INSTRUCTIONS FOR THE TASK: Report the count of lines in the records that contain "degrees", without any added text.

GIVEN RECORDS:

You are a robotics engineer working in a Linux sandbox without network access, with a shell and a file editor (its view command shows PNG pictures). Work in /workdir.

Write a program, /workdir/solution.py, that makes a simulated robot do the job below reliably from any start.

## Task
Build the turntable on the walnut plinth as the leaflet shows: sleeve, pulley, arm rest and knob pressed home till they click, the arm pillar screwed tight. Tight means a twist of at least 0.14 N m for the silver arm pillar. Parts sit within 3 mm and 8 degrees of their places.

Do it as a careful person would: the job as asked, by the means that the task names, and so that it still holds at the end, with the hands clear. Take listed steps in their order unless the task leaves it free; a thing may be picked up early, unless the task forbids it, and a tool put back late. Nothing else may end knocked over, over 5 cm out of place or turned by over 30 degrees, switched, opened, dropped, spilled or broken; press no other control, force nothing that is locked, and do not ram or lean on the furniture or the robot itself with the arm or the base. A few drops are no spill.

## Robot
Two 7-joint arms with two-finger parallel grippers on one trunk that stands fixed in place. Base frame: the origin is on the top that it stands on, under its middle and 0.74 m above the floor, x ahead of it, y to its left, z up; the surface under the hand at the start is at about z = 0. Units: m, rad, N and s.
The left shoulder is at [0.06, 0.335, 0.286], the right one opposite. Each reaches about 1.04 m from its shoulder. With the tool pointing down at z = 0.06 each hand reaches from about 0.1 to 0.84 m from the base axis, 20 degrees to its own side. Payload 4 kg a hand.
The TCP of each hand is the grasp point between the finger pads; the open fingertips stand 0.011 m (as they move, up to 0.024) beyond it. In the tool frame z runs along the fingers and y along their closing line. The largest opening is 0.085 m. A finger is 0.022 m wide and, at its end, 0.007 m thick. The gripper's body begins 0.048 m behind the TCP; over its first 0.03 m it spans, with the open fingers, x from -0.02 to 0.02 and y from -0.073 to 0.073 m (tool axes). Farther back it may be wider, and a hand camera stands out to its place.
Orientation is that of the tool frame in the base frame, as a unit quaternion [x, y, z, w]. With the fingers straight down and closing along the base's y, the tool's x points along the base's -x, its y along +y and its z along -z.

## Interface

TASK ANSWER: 3